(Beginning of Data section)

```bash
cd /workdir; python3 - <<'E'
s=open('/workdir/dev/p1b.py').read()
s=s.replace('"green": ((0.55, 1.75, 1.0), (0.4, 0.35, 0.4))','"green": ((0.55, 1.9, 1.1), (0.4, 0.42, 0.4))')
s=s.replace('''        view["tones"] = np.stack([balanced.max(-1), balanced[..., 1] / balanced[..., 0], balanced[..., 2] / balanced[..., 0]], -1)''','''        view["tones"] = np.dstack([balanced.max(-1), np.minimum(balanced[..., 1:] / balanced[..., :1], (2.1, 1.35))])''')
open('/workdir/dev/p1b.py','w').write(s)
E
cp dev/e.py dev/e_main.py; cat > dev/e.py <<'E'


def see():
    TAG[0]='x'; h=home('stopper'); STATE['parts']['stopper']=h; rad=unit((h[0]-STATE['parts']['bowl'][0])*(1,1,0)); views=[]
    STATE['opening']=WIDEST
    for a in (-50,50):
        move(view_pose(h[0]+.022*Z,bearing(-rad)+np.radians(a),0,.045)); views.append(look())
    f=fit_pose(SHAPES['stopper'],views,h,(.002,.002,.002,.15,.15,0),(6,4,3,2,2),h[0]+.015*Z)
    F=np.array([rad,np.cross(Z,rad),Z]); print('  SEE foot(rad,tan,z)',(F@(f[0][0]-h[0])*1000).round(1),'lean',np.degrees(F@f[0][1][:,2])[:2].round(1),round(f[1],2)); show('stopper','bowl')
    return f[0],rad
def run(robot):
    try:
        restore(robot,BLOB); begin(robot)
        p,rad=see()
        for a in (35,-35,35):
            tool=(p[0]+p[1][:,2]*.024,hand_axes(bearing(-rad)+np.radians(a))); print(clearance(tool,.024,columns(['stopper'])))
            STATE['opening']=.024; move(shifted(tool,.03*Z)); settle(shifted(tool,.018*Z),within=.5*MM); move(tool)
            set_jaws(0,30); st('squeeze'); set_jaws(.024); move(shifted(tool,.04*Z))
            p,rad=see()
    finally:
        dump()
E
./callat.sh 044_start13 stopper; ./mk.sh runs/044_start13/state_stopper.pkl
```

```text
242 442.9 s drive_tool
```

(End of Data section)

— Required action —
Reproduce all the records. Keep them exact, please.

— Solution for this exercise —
```bash
cd /workdir; python3 - <<'E'
s=open('/workdir/dev/p1b.py').read()
s=s.replace('"green": ((0.55, 1.75, 1.0), (0.4, 0.35, 0.4))','"green": ((0.55, 1.9, 1.1), (0.4, 0.42, 0.4))')
s=s.replace('''        view["tones"] = np.stack([balanced.max(-1), balanced[..., 1] / balanced[..., 0], balanced[..., 2] / balanced[..., 0]], -1)''','''        view["tones"] = np.dstack([balanced.max(-1), np.minimum(balanced[..., 1:] / balanced[..., :1], (2.1, 1.35))])''')
open('/workdir/dev/p1b.py','w').write(s)
E
cp dev/e.py dev/e_main.py; cat > dev/e.py <<'E'


def see():
    TAG[0]='x'; h=home('stopper'); STATE['parts']['stopper']=h; rad=unit((h[0]-STATE['parts']['bowl'][0])*(1,1,0)); views=[]
    STATE['opening']=WIDEST
    for a in (-50,50):
        move(view_pose(h[0]+.022*Z,bearing(-rad)+np.radians(a),0,.045)); views.append(look())
    f=fit_pose(SHAPES['stopper'],views,h,(.002,.002,.002,.15,.15,0),(6,4,3,2,2),h[0]+.015*Z)
    F=np.array([rad,np.cross(Z,rad),Z]); print('  SEE foot(rad,tan,z)',(F@(f[0][0]-h[0])*1000).round(1),'lean',np.degrees(F@f[0][1][:,2])[:2].round(1),round(f[1],2)); show('stopper','bowl')
    return f[0],rad
def run(robot):
    try:
        restore(robot,BLOB); begin(robot)
        p,rad=see()
        for a in (35,-35,35):
            tool=(p[0]+p[1][:,2]*.024,hand_axes(bearing(-rad)+np.radians(a))); print(clearance(tool,.024,columns(['stopper'])))
            STATE['opening']=.024; move(shifted(tool,.03*Z)); settle(shifted(tool,.018*Z),within=.5*MM); move(tool)
            set_jaws(0,30); st('squeeze'); set_jaws(.024); move(shifted(tool,.04*Z))
            p,rad=see()
    finally:
        dump()
E
./callat.sh 044_start13 stopper; ./mk.sh runs/044_start13/state_stopper.pkl
```

```text
242 442.9 s drive_tool
```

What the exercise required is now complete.